Public & Government Affairs

FTI Consulting International Trade Bulletin – 1st July

This Week In Trade

The UK and Singapore entered the modern age of digital trade, as it was announced this week that the two nations are working towards a Digital Economy Agreement, the first negotiated by any European nation. The UK’s subsidy system will also get a reboot as the Government sets out its plan for a “nimbler” post-Brexit subsidy system. Finally, convincing a wide range of stakeholders to jump on board the global corporate tax ship is proving a challenge as competing economic priorities come into play.

FTI’s Key Headlines

Singapore Sling 

This week, the UK and Singapore embraced the digital age of trade and kicked off negotiations on a UK-Singapore Digital Economy Agreement (DEA). If successful, this will be the first digital economy agreement between an Asian and a European nation. Implying that the announcement fires the starting gun for future digital trade agreements as part of the UK’s much-vaunted Indo-Pacific tilt, the Department of International Trade has hailed it as an opportunity to “serve as a pathfinder for common frameworks, digital rules and standards between the two regions.”

Agreeing a deal with Singapore ticks a number of key boxes for the UK government by demonstrating its commitment to the digital economy and signaling Global Britain’s surge East. Part of the Government’s wider plan to establish the UK as a global leader in industries such as fintech and cybersecurity, the flashy-sounding title is the UK’s announcement to the world that it is the place to “do digital” as it drags the historically staid trade sector into the zoom era. Staying on brand, negotiations between the two nations were launched via video call.

Details of the meetings are so far elusive, but the Government’s stated objective is to open up digital markets for British exporters and ensuring cross-border data sharing.
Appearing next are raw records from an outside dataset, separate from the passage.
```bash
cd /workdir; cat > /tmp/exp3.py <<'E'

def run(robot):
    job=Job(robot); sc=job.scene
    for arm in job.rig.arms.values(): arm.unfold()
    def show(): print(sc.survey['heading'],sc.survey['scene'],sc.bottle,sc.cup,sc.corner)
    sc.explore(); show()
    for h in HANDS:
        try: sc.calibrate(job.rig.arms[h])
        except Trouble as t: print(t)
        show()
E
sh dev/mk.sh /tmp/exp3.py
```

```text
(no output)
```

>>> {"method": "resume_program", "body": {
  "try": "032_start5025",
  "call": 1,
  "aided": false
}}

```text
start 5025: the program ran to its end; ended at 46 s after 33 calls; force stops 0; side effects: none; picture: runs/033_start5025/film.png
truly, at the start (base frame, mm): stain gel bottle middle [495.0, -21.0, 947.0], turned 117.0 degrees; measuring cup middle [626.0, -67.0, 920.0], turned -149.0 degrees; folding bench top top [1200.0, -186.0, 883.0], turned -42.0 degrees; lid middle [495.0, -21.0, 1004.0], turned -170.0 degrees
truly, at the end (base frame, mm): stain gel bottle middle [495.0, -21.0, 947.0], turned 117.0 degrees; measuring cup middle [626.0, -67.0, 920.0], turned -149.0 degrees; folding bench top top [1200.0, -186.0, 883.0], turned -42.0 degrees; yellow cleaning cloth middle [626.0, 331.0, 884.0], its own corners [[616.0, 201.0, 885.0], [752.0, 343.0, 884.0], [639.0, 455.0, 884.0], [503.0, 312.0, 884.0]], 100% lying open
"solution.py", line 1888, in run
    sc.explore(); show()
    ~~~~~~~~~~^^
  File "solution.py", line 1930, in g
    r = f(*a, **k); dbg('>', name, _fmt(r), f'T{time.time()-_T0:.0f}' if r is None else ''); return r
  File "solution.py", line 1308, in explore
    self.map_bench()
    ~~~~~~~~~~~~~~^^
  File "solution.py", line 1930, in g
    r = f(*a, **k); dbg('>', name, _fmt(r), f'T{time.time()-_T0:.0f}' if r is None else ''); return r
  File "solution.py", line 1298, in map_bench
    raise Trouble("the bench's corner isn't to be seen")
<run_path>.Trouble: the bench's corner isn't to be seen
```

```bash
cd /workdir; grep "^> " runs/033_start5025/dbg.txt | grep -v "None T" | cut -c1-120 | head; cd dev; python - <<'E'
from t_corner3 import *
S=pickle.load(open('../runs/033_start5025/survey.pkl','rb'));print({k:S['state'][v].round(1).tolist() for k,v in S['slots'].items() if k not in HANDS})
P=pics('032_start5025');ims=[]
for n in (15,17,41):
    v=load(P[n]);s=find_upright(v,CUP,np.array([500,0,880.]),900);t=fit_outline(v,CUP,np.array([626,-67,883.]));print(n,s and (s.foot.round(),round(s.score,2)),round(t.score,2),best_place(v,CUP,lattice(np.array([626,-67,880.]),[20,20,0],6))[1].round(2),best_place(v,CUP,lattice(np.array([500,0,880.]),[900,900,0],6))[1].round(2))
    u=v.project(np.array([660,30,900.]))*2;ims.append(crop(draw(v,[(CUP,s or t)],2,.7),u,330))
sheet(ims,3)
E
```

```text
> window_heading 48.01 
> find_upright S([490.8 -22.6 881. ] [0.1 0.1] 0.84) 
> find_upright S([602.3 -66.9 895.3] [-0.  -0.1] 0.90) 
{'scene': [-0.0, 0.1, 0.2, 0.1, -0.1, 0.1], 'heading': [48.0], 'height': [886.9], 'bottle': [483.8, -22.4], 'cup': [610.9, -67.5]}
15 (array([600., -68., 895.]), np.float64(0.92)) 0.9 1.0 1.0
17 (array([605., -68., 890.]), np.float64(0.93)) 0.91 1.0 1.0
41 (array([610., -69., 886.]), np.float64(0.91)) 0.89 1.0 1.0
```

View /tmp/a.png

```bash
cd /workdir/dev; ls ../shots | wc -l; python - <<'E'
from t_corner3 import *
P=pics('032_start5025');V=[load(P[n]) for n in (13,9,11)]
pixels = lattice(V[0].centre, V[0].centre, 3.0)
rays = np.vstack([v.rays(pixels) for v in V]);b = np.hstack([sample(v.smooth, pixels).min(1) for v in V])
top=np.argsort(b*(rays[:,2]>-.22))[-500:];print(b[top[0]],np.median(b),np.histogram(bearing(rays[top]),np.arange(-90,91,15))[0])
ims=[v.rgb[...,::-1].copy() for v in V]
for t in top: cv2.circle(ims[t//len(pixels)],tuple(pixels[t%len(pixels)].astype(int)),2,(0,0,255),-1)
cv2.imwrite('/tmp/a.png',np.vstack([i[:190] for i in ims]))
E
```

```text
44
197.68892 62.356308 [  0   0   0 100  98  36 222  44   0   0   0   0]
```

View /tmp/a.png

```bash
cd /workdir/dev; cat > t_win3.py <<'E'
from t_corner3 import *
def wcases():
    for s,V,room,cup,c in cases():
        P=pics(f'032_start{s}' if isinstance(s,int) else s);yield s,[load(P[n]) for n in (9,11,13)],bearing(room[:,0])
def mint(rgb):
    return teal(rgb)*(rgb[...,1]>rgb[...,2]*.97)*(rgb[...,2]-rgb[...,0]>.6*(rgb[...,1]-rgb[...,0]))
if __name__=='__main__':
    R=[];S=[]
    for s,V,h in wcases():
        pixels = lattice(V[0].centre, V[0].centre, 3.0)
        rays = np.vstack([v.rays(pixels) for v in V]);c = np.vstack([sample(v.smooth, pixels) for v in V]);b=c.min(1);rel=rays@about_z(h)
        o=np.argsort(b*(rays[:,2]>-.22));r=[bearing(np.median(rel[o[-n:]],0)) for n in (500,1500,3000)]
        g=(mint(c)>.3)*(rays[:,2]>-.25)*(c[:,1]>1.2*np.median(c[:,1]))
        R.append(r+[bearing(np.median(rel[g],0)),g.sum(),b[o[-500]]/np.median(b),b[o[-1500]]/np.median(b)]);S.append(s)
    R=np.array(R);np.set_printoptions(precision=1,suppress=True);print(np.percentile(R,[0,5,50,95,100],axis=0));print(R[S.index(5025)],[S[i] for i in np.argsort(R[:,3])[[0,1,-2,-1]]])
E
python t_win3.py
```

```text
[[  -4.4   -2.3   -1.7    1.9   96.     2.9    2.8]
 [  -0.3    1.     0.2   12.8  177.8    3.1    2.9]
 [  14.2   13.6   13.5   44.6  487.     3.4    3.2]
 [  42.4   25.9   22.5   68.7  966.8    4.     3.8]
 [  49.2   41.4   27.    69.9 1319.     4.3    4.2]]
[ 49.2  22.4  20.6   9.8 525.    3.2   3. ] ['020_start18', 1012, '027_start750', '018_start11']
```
Incidentally, the DEA comes hot on the heels of Foreign Secretary, Dominic Raab’s visit to Singapore last week, during which he discussed the UK’s accession to the Comprehensive and Progressive Agreement for Trans-Pacific Partnership (CPTPP), of which Singapore is a member of. Whilst digital restrictions and restricted data flow are certainly some of the upcoming obstacles to smooth global trade, whether Britain’s first DEA delivers material benefits to British businesses remains to be seen.

Shaking up subsidies

On Wednesday, the UK set out plans for a simpler, post-Brexit system of state subsidies that the Government will use to support or boost certain industries. The Subsidy Control Bill, introduced to Parliament yesterday, starts from the basis that subsidies will be permitted provided they follow UK-wide principles. Kwasi Kwarteng called the bill “a clear departure from the EU state aid regime” but was quick to point out that it would not be a charter for bailing out otherwise unsustainable businesses.

Under the new system, state support will be divided into three categories, with contentious subsidies being declared “of interest”. It is the application of this category of provision that trade officials in Brussels will be watching most keenly. From an EU perspective, maintaining the regulatory ‘level playing field’ is a core tenet of the Post-Brexit trade agreement with the UK and the EU continues to insist that any unfair advantage afforded to British companies will not go unchecked. Nevertheless, Downing Street remains bullish, aware that, for a domestic audience, it is the application of these ‘new freedoms’ by which the success of Johnson’s Brexit will be judged.

However, at home there is already opposition from the devolved administrations, with Scotland and Wales stating that, under previous devolution law, control over state aid policy should have come to them after Brexit. While Whitehall has assured the devolved governments that, in due course, they will be “empowered” to decide how and when subsidies are issued within their jurisdictions, that does not dissipate the likely flashpoint that lies ahead when ambitions collide.

Tiffs over taxes

Just weeks on from the G7 celebrating their ground-breaking agreement to implement a global minimum corporate tax regime, plans to solidify this into practice look to be rapidly unravelling. Negotiations in Paris to convince 140 countries, including China, India, eastern European countries and developing nations, to get on board with the deal and reach a consensus on the new rules for taxing cross-border commerce are proving to be complex and controversial.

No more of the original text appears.